1. The positioning structure of the mechanical part bending device comprises a conveying mechanism (1) and is characterized in that the top end of the conveying mechanism (1) is provided with a positioning structure, and the positioning structure comprises:

The extrusion mechanism (2) is positioned at two sides of the top end of the conveying mechanism (1), a driving mechanism (3) is further arranged outside the top end of the conveying mechanism (1), the top end of the driving mechanism (3) is respectively connected with the extrusion mechanism (2) and the fixing mechanism (4), and the extrusion mechanism (2) extrudes the fixing mechanism (4) to complete positioning work.

2. The positioning structure of the mechanical part bending device according to claim 1, wherein the conveying mechanism (1) is composed of 2 conveying rollers and a conveying belt, the top ends of the conveying rollers are controlled to rotate through a servo motor, when the conveying rollers rotate, the conveying rollers can be driven to convey the conveying belt to be used for conveying mechanical parts, a supporting frame is further arranged outside the conveying mechanism (1) and used for supporting the conveying mechanism (1), and the inner sides of the supporting frames are connected with the conveying rollers on the conveying mechanism (1) through bearings.

3. The positioning structure of a mechanical part bending device according to claim 1, wherein the number of the extrusion mechanisms (2) is 2 symmetrically arranged at the top end of the conveying mechanism (1), and the extrusion mechanisms (2) comprise:

The extrusion block (21) is arranged in a rectangular structure, and one side of the extrusion block (21) which is biased to the central axis of the conveying mechanism (1) is positioned at the outer side of a conveying belt on the conveying mechanism (1);

The connecting column (22), its top and the bottom of extrusion piece (21) are integrative to be installed, the bottom of connecting column (22) sets up the inside at fixed column (23), the inside of fixed column (23) is hollow form setting, is provided with compression spring (24) in the inside of fixed column (23), the top of compression spring (24) is connected with the bottom of connecting column (22), the former length of compression spring (24) is less than the height of fixed column (23).

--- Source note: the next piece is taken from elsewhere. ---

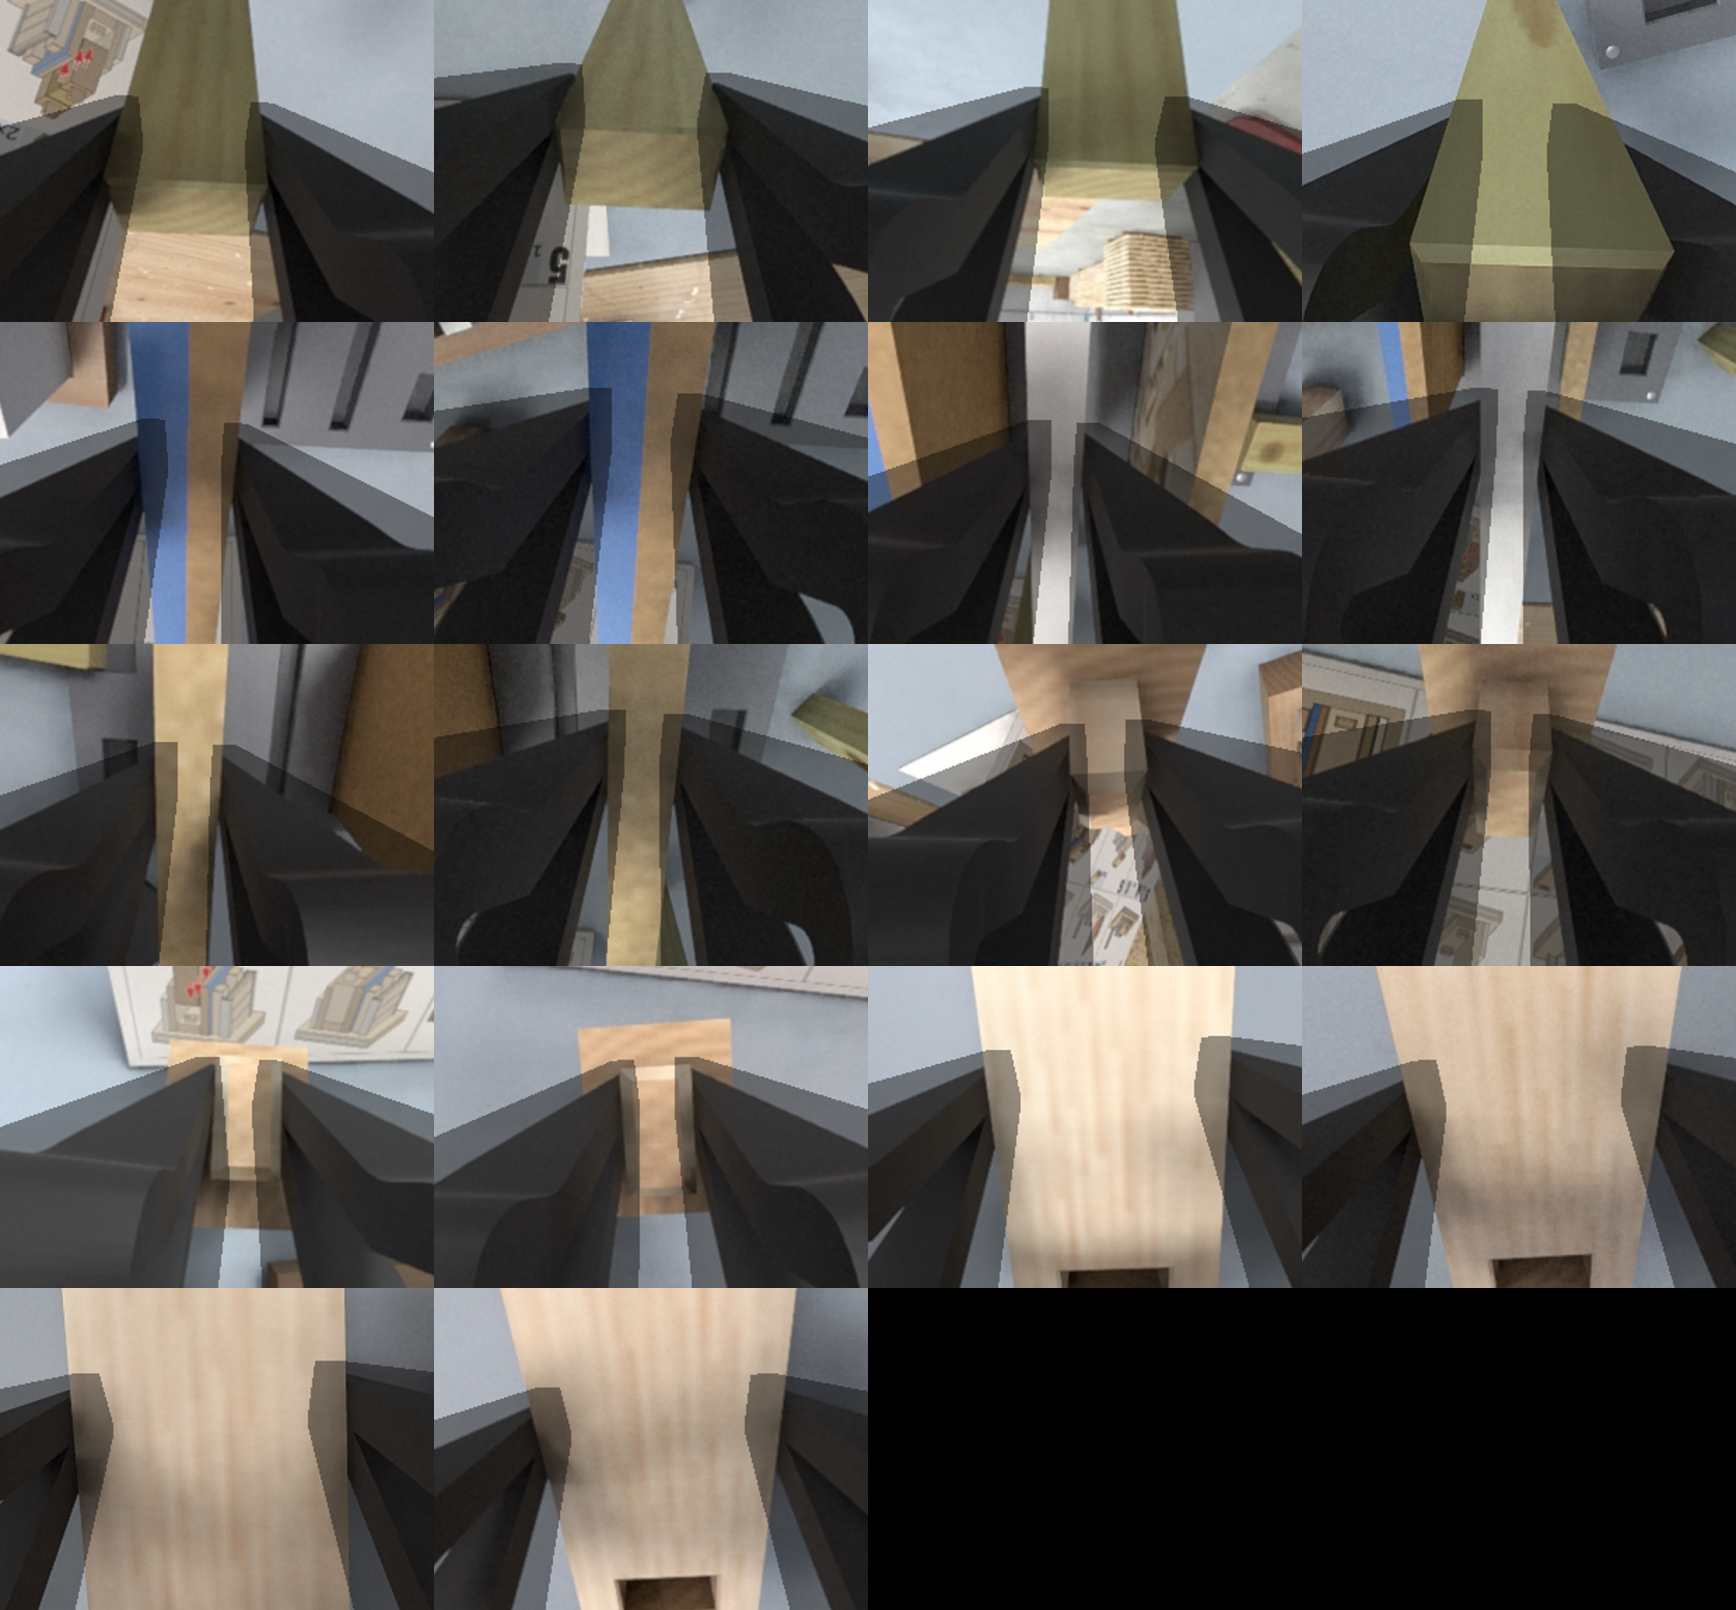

4. A positioning structure of a mechanical component bending device according to claim 3, wherein the driving mechanism (3) comprises:

The driving gear (33) and the driven gear (34) are connected to a supporting frame on the conveying mechanism (1) through bearings, a cam (32) is further coaxially connected to the outside of the driving gear (33), a driving motor (31) is coaxially connected to the top end of the cam (32), and a fixing mechanism (4) is connected to the top end of the driven gear (34).

5. The positioning structure of a mechanical part bending device according to claim 4, wherein the cam (32) is arranged below the extrusion block (21), the driving gear (33) and the driven gear (34) are meshed with each other, and the cam (32) and the fixing mechanism (4) are arranged at 90 degrees.

6. The positioning structure of a mechanical part bending device according to claim 1, wherein the fixing mechanism (4) is provided in a U-shaped structure, and the fixing mechanism (4) comprises:

The connecting rod (41) consists of a rectangular rod body and a circular ring, the circular ring is connected with the outer part of the intermediate shaft of the driven gear (34), the middle of the connecting rod (41) is connected with an intermediate plate (42) through a sliding mechanism, and positioning plates (43) are uniformly distributed at the bottom of the intermediate plate and used for positioning mechanical parts;

The sliding mechanism comprises a reserved groove (44) arranged on the connecting rod (41) and a pressing spring (45) arranged in the reserved groove (44), and the top end of the pressing spring (45) is fixedly connected with sliding blocks on two sides of the middle plate (42).